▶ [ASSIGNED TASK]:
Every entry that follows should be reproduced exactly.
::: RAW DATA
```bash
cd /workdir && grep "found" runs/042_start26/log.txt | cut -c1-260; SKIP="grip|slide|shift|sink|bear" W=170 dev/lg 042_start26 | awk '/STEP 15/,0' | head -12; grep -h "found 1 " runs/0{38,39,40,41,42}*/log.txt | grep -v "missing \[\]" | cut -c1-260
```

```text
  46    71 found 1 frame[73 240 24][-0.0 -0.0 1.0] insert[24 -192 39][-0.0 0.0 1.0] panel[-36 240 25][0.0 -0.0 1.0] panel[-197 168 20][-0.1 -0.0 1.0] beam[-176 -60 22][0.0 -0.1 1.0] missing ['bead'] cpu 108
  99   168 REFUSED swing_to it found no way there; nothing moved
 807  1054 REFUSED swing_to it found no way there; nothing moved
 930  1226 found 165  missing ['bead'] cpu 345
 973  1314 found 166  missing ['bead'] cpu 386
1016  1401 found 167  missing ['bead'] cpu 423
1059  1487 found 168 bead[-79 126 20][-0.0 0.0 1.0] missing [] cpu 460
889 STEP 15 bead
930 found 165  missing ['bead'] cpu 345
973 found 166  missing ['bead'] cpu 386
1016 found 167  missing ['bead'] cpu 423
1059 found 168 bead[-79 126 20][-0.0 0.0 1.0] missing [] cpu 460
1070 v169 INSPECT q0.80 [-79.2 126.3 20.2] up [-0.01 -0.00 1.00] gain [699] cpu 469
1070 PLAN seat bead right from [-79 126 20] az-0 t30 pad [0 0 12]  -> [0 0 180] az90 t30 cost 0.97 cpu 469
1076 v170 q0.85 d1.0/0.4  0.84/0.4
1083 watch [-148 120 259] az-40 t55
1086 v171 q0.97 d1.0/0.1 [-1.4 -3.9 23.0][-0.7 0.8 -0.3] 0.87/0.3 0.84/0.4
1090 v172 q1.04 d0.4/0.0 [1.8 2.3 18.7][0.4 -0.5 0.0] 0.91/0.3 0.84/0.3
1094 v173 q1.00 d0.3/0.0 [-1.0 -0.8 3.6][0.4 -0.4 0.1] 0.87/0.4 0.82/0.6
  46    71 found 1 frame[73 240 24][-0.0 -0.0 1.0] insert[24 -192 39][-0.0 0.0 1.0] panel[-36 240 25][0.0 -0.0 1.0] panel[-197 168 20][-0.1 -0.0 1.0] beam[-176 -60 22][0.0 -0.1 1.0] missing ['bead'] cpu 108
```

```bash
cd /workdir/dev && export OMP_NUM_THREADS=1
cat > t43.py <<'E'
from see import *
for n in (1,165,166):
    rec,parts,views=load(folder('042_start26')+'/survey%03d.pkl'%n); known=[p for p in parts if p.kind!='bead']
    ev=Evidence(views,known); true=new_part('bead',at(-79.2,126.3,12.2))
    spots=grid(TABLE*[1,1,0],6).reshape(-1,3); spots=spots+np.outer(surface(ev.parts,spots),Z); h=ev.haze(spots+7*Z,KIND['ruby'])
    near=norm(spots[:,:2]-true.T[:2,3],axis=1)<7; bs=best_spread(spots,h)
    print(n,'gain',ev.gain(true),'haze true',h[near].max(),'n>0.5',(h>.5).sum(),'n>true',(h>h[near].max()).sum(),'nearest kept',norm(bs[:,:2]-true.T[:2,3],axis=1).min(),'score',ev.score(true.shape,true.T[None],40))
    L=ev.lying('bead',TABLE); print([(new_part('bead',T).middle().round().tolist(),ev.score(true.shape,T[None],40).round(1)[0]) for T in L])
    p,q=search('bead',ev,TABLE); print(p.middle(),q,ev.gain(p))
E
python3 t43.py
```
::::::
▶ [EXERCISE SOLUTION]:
```bash
cd /workdir && grep "found" runs/042_start26/log.txt | cut -c1-260; SKIP="grip|slide|shift|sink|bear" W=170 dev/lg 042_start26 | awk '/STEP 15/,0' | head -12; grep -h "found 1 " runs/0{38,39,40,41,42}*/log.txt | grep -v "missing \[\]" | cut -c1-260
```

```text
  46    71 found 1 frame[73 240 24][-0.0 -0.0 1.0] insert[24 -192 39][-0.0 0.0 1.0] panel[-36 240 25][0.0 -0.0 1.0] panel[-197 168 20][-0.1 -0.0 1.0] beam[-176 -60 22][0.0 -0.1 1.0] missing ['bead'] cpu 108
  99   168 REFUSED swing_to it found no way there; nothing moved
 807  1054 REFUSED swing_to it found no way there; nothing moved
 930  1226 found 165  missing ['bead'] cpu 345
 973  1314 found 166  missing ['bead'] cpu 386
1016  1401 found 167  missing ['bead'] cpu 423
1059  1487 found 168 bead[-79 126 20][-0.0 0.0 1.0] missing [] cpu 460
889 STEP 15 bead
930 found 165  missing ['bead'] cpu 345
973 found 166  missing ['bead'] cpu 386
1016 found 167  missing ['bead'] cpu 423
1059 found 168 bead[-79 126 20][-0.0 0.0 1.0] missing [] cpu 460
1070 v169 INSPECT q0.80 [-79.2 126.3 20.2] up [-0.01 -0.00 1.00] gain [699] cpu 469
1070 PLAN seat bead right from [-79 126 20] az-0 t30 pad [0 0 12]  -> [0 0 180] az90 t30 cost 0.97 cpu 469
1076 v170 q0.85 d1.0/0.4  0.84/0.4
1083 watch [-148 120 259] az-40 t55
1086 v171 q0.97 d1.0/0.1 [-1.4 -3.9 23.0][-0.7 0.8 -0.3] 0.87/0.3 0.84/0.4
1090 v172 q1.04 d0.4/0.0 [1.8 2.3 18.7][0.4 -0.5 0.0] 0.91/0.3 0.84/0.3
1094 v173 q1.00 d0.3/0.0 [-1.0 -0.8 3.6][0.4 -0.4 0.1] 0.87/0.4 0.82/0.6
  46    71 found 1 frame[73 240 24][-0.0 -0.0 1.0] insert[24 -192 39][-0.0 0.0 1.0] panel[-36 240 25][0.0 -0.0 1.0] panel[-197 168 20][-0.1 -0.0 1.0] beam[-176 -60 22][0.0 -0.1 1.0] missing ['bead'] cpu 108
```

```bash
cd /workdir/dev && export OMP_NUM_THREADS=1
cat > t43.py <<'E'
from see import *
for n in (1,165,166):
    rec,parts,views=load(folder('042_start26')+'/survey%03d.pkl'%n); known=[p for p in parts if p.kind!='bead']
    ev=Evidence(views,known); true=new_part('bead',at(-79.2,126.3,12.2))
    spots=grid(TABLE*[1,1,0],6).reshape(-1,3); spots=spots+np.outer(surface(ev.parts,spots),Z); h=ev.haze(spots+7*Z,KIND['ruby'])
    near=norm(spots[:,:2]-true.T[:2,3],axis=1)<7; bs=best_spread(spots,h)
    print(n,'gain',ev.gain(true),'haze true',h[near].max(),'n>0.5',(h>.5).sum(),'n>true',(h>h[near].max()).sum(),'nearest kept',norm(bs[:,:2]-true.T[:2,3],axis=1).min(),'score',ev.score(true.shape,true.T[None],40))
    L=ev.lying('bead',TABLE); print([(new_part('bead',T).middle().round().tolist(),ev.score(true.shape,T[None],40).round(1)[0]) for T in L])
    p,q=search('bead',ev,TABLE); print(p.middle(),q,ev.gain(p))
E
python3 t43.py
```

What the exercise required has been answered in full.